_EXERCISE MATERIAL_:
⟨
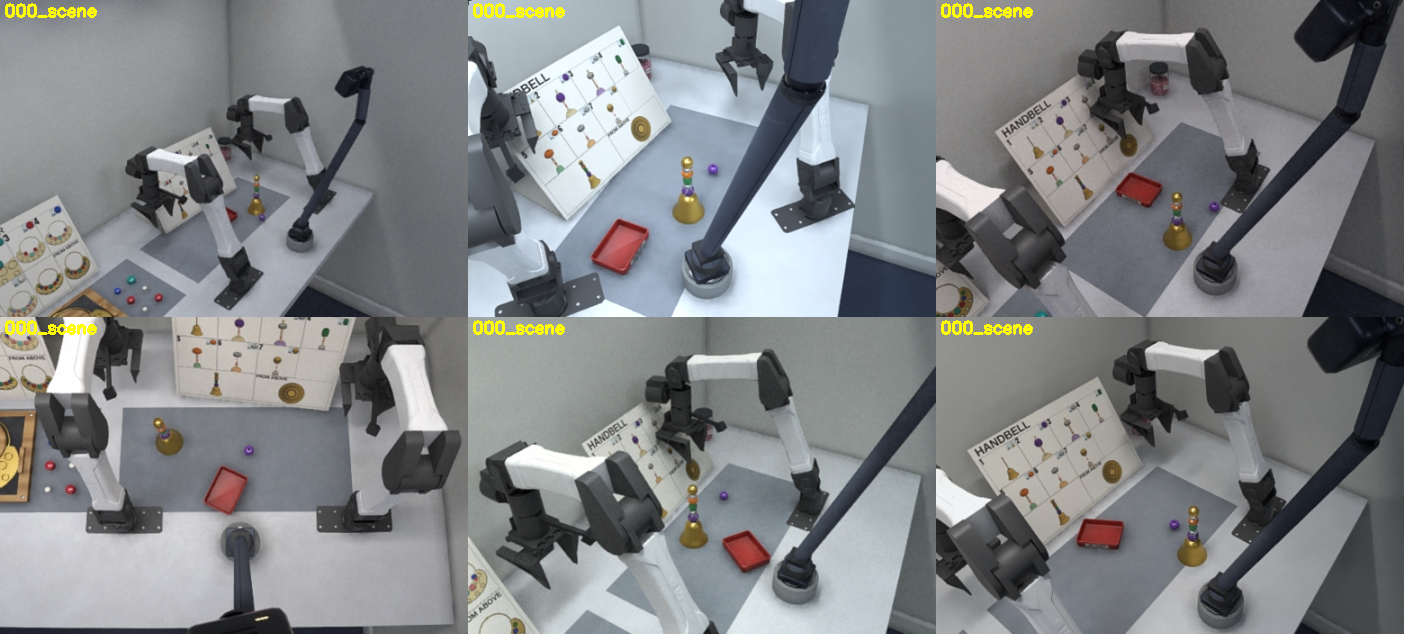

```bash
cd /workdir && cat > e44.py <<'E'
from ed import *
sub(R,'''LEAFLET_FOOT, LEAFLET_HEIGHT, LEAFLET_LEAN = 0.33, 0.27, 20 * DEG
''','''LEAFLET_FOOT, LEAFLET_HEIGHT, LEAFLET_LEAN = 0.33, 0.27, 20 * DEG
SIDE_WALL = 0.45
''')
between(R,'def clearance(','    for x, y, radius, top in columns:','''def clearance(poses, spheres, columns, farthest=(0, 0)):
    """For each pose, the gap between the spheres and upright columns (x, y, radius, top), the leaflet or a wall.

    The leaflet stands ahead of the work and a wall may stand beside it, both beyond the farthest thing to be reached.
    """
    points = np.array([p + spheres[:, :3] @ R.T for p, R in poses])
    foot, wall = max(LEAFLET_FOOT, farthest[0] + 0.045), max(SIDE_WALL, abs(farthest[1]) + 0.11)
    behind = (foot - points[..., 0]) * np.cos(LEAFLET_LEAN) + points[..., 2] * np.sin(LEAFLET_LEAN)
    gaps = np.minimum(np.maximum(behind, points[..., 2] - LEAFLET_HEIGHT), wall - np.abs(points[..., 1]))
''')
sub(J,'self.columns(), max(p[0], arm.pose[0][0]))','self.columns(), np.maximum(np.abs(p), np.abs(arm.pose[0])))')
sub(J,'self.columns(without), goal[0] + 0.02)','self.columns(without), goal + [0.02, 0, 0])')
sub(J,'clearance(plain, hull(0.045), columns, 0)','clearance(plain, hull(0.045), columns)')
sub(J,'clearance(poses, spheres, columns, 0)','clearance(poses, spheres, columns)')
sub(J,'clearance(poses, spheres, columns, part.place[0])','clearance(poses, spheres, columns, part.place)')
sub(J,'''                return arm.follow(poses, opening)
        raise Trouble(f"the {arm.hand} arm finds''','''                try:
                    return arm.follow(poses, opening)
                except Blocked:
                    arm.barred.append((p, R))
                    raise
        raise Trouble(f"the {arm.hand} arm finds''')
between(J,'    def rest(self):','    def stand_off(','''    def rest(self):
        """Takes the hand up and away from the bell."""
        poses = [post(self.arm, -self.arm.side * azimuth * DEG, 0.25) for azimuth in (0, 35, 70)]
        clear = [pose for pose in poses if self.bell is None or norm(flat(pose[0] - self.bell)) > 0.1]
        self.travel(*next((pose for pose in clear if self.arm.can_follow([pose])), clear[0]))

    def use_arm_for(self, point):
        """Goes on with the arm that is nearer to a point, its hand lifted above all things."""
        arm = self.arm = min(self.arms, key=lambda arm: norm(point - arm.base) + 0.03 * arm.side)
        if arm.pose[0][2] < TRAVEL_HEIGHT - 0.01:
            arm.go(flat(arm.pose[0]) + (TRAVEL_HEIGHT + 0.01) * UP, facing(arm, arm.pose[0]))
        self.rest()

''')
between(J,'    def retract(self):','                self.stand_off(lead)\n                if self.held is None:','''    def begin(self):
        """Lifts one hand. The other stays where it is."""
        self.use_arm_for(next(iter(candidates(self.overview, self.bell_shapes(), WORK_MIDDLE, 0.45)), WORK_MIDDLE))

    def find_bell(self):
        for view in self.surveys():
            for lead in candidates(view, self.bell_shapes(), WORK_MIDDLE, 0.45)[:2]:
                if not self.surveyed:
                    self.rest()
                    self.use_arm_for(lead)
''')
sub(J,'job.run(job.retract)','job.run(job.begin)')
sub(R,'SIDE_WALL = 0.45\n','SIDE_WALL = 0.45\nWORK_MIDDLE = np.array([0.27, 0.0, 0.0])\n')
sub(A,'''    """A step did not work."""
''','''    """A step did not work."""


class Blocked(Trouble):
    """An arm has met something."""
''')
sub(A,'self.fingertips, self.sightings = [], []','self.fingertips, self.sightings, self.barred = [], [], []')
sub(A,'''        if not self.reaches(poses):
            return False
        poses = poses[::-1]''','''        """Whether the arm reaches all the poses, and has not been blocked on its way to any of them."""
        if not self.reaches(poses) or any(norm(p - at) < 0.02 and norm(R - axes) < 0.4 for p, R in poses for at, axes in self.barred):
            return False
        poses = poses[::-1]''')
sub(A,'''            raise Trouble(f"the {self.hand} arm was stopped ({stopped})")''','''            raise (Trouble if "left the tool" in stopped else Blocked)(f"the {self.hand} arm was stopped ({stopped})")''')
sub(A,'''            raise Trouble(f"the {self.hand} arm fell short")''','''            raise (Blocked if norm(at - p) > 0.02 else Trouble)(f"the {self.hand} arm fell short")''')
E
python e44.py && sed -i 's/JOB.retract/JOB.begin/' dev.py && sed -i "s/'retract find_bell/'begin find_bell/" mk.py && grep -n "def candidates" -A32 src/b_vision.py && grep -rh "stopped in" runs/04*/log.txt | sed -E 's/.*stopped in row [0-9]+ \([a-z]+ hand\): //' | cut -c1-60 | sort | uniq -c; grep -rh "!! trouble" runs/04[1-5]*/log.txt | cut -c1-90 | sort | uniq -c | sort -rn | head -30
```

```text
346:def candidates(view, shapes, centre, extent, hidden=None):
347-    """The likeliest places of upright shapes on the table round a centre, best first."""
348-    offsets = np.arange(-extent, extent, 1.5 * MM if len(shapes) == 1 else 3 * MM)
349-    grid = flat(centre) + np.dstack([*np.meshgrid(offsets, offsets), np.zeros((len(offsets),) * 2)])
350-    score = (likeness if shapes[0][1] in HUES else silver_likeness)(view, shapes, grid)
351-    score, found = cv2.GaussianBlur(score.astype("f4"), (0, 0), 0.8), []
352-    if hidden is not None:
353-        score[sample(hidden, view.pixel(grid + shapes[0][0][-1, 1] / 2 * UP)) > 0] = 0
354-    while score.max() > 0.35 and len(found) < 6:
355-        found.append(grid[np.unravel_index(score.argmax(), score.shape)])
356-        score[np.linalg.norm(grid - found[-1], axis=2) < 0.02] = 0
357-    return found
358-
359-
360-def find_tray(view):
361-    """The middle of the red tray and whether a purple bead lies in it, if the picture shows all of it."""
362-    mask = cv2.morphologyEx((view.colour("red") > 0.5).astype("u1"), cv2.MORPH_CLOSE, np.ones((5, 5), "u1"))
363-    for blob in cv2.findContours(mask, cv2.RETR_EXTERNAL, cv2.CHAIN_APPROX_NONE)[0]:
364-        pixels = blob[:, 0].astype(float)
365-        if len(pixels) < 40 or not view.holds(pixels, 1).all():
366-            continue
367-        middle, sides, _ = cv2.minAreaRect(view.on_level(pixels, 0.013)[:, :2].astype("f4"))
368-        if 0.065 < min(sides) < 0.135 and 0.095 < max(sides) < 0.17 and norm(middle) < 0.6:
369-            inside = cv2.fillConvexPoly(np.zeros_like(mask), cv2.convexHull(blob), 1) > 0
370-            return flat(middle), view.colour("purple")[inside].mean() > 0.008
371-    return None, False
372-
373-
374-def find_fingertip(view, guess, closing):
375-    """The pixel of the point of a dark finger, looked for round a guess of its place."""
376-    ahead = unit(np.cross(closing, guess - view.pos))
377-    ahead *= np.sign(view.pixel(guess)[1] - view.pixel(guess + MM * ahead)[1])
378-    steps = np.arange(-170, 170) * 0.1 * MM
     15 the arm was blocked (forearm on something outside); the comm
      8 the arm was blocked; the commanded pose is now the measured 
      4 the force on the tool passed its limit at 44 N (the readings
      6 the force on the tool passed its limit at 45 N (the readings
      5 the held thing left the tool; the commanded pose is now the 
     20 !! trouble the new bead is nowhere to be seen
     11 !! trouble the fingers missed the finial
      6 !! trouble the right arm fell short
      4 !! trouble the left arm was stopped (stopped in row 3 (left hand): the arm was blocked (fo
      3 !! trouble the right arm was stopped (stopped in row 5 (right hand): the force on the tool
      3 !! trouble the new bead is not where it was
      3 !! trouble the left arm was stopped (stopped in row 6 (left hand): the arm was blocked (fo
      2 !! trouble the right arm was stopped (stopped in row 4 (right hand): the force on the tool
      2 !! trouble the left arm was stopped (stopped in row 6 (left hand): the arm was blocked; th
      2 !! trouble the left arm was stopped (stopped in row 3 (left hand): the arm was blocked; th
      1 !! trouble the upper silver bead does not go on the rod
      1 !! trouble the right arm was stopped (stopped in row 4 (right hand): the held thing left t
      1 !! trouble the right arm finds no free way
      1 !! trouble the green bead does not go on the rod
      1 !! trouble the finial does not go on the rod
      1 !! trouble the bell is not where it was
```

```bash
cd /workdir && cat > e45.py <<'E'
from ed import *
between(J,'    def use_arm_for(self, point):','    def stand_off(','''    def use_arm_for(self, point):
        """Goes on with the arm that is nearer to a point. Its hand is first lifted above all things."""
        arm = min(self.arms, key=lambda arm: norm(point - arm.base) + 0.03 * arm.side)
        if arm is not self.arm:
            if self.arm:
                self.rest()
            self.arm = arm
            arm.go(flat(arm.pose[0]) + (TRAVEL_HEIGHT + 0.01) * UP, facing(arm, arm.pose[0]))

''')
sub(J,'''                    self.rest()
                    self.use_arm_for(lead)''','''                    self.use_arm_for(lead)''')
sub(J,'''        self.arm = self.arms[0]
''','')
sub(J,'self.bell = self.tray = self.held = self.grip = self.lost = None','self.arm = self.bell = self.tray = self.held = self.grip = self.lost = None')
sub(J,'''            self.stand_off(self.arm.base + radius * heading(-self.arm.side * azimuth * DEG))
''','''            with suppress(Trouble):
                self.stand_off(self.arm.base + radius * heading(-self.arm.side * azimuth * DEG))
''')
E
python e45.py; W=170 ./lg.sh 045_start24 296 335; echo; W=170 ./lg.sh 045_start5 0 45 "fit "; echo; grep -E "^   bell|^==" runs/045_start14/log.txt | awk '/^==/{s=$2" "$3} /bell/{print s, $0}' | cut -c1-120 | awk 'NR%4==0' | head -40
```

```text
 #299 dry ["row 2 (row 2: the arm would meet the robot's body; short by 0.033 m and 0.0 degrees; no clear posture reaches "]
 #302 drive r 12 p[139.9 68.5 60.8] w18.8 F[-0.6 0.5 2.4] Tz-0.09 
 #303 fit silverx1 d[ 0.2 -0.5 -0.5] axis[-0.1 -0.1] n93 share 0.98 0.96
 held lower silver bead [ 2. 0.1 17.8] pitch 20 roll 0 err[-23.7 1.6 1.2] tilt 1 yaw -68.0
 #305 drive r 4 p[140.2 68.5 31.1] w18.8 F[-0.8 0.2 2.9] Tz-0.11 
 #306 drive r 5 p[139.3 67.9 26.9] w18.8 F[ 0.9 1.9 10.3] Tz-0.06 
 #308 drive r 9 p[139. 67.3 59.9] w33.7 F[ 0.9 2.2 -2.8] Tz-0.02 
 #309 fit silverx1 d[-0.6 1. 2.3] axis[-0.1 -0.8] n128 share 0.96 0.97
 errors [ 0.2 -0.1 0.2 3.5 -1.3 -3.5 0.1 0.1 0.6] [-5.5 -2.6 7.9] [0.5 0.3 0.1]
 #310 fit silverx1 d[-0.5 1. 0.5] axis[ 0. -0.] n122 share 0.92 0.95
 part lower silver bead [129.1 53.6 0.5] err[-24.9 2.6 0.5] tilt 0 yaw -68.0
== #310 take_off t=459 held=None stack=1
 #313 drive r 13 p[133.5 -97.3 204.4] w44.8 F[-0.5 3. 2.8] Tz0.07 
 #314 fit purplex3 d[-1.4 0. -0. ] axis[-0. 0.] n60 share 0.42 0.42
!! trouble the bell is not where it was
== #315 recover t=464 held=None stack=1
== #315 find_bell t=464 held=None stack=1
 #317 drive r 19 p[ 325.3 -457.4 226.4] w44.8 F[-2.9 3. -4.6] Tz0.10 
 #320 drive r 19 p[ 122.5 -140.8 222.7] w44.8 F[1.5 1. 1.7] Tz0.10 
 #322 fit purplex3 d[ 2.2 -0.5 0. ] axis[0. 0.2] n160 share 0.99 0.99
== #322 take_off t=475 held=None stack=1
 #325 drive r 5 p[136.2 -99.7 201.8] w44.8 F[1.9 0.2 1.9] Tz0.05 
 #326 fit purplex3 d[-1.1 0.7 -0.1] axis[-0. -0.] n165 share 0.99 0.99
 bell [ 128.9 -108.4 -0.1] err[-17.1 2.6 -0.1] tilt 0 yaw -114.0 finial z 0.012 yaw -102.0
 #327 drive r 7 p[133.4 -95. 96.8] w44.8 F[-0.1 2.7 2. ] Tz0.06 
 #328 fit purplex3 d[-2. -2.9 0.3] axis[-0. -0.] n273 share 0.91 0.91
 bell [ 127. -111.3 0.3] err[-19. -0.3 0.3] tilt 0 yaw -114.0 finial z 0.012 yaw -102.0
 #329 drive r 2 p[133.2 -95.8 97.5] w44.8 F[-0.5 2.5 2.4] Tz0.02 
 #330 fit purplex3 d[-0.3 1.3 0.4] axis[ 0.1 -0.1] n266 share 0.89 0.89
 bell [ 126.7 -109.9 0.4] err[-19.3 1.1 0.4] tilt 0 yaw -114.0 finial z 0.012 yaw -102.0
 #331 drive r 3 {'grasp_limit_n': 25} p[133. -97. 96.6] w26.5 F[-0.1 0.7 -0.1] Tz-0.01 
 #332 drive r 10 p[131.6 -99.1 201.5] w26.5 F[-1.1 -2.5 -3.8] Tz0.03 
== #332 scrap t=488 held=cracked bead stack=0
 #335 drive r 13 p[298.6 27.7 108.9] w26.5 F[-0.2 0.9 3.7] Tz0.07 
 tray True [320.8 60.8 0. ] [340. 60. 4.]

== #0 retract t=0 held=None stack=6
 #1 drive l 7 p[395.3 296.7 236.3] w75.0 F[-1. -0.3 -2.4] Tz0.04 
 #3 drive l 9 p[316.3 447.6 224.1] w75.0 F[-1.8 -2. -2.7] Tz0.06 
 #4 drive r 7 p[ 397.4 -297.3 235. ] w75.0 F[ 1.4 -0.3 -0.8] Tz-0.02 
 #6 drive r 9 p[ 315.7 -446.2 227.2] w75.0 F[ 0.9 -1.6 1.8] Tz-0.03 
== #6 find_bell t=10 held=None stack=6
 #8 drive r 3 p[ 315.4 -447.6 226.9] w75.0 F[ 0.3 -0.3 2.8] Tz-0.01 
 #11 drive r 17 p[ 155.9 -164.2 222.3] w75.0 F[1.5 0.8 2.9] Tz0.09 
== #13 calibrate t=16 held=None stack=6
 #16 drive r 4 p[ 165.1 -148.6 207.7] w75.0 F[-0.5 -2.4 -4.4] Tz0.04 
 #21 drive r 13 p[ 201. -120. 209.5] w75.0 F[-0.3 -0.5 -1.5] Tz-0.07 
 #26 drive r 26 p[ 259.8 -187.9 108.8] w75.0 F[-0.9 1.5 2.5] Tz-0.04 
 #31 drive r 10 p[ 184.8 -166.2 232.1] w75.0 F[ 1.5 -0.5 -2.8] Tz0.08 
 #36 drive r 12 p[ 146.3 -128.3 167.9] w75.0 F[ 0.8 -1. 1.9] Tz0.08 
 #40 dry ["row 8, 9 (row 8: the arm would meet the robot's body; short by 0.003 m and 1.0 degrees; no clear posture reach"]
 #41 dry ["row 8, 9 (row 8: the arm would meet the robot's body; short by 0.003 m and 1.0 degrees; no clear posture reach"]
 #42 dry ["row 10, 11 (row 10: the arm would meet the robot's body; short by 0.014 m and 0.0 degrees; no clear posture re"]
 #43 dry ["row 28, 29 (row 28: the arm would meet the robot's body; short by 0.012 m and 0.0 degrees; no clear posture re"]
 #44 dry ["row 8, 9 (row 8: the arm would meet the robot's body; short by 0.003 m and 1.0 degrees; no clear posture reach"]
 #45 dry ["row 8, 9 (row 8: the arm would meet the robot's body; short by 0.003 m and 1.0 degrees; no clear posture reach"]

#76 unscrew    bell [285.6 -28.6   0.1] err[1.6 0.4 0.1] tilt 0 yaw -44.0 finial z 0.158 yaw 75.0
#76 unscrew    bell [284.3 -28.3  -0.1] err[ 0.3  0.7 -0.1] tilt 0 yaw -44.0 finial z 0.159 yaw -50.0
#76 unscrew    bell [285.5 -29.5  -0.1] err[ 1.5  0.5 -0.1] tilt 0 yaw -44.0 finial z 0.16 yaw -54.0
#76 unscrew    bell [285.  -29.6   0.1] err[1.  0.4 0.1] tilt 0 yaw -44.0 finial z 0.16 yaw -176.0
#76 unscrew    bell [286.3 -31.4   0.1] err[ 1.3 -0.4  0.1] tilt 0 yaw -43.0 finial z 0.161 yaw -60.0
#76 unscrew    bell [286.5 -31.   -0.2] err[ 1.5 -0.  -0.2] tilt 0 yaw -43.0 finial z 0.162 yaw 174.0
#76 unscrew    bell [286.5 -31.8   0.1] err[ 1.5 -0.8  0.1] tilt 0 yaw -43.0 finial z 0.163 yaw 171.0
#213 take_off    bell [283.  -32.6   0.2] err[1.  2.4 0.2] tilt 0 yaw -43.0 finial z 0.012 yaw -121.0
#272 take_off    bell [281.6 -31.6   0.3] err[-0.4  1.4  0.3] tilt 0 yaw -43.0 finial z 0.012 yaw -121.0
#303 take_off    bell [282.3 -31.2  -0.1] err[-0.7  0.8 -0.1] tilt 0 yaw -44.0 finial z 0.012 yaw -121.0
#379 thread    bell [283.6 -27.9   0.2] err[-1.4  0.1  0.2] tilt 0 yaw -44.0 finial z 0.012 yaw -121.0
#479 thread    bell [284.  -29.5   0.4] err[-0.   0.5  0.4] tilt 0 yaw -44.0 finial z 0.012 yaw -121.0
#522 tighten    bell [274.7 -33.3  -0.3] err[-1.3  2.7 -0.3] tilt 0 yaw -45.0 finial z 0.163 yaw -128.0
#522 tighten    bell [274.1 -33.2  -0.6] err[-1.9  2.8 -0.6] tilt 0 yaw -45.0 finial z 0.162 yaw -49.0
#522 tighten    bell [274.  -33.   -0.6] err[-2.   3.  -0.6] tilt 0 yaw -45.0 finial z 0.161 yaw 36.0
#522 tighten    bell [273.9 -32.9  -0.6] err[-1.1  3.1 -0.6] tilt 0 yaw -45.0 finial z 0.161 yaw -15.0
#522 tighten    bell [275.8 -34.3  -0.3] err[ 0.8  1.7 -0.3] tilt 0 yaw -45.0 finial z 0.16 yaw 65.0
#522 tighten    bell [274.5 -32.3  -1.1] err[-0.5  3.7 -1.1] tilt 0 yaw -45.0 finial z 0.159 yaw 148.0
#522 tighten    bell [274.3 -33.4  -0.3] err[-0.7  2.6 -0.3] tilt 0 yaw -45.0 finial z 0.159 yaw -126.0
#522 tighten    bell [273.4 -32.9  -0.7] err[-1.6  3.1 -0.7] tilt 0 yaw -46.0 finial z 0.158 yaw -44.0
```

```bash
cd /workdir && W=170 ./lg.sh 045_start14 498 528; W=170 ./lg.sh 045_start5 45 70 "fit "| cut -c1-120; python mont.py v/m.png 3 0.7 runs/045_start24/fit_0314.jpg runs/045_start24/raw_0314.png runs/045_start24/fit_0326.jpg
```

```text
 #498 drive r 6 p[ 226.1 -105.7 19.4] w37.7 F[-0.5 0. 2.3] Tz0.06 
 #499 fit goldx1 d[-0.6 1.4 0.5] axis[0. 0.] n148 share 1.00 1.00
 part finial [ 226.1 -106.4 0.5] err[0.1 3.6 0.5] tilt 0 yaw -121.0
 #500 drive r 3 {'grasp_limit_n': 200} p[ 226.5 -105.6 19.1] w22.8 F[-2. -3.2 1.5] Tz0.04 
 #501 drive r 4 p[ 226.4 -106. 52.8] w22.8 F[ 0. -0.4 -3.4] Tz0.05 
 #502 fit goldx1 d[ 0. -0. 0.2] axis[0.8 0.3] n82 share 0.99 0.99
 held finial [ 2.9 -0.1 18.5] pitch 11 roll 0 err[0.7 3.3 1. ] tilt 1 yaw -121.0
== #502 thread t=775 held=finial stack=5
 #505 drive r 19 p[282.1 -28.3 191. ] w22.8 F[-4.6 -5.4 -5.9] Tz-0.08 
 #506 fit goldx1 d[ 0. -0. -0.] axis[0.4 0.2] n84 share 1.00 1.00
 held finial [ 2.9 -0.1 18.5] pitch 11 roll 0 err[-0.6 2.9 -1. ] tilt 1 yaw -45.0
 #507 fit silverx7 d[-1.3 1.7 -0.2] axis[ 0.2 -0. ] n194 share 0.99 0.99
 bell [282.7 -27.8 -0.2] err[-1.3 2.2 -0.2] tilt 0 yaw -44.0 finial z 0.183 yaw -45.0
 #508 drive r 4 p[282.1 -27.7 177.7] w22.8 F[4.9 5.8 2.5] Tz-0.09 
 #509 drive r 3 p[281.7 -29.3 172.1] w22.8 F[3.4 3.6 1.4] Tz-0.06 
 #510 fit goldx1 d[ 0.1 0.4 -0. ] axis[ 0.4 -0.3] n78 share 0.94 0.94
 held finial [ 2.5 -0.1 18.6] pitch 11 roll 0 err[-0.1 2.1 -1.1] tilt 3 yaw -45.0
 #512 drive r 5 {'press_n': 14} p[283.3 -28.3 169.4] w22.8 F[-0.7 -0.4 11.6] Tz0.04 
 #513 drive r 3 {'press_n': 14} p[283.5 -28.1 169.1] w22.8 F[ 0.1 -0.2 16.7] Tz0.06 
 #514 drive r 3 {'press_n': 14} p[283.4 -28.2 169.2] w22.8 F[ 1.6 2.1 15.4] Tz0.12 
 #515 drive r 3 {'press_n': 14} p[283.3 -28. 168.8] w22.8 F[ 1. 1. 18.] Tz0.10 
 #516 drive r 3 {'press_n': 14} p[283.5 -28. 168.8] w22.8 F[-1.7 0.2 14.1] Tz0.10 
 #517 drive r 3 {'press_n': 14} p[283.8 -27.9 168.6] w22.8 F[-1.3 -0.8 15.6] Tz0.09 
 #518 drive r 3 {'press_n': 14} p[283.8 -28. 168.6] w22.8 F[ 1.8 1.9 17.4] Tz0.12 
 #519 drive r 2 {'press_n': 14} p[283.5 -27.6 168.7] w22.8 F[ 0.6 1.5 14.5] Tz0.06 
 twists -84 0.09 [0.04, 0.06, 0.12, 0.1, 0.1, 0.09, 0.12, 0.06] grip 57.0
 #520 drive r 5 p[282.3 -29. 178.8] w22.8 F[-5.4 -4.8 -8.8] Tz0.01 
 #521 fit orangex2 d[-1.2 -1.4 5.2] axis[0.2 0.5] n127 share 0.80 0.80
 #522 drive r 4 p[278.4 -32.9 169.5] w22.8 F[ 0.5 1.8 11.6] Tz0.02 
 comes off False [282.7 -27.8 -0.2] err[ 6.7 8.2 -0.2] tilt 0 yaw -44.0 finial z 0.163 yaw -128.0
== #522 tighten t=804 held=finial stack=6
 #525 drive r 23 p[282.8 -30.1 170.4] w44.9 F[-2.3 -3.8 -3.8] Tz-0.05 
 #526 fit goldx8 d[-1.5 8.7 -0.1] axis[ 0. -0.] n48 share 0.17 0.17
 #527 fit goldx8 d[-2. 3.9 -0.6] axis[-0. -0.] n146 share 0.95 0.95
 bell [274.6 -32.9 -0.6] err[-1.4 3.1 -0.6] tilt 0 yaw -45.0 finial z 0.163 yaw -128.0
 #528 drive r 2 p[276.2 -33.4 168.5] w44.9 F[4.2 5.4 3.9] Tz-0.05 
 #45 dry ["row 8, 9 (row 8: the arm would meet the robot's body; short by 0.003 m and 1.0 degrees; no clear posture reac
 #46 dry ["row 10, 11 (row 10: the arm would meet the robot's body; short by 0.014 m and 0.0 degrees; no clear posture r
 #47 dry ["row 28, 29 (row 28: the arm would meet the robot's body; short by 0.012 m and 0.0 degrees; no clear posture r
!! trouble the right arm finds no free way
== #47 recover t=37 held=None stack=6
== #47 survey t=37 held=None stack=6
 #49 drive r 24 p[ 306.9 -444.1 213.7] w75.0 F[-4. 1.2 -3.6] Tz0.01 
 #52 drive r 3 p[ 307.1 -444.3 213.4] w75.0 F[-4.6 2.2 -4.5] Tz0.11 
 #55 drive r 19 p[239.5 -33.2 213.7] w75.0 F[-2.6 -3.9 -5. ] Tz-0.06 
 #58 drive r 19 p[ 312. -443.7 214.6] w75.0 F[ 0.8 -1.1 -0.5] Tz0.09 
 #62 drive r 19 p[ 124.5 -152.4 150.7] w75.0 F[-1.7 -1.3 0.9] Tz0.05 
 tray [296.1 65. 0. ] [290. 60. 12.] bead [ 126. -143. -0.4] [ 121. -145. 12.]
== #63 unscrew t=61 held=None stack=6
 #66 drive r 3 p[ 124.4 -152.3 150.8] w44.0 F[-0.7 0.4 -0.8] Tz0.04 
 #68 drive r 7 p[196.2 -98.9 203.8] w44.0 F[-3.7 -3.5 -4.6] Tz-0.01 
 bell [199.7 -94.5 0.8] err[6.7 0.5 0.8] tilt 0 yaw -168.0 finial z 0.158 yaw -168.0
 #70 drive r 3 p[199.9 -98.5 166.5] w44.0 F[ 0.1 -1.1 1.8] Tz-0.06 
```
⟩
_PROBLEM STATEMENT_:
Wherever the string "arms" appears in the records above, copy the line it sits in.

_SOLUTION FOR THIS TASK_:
        arm = self.arm = min(self.arms, key=lambda arm: norm(point - arm.base) + 0.03 * arm.side)
        arm = min(self.arms, key=lambda arm: norm(point - arm.base) + 0.03 * arm.side)
sub(J,'''        self.arm = self.arms[0]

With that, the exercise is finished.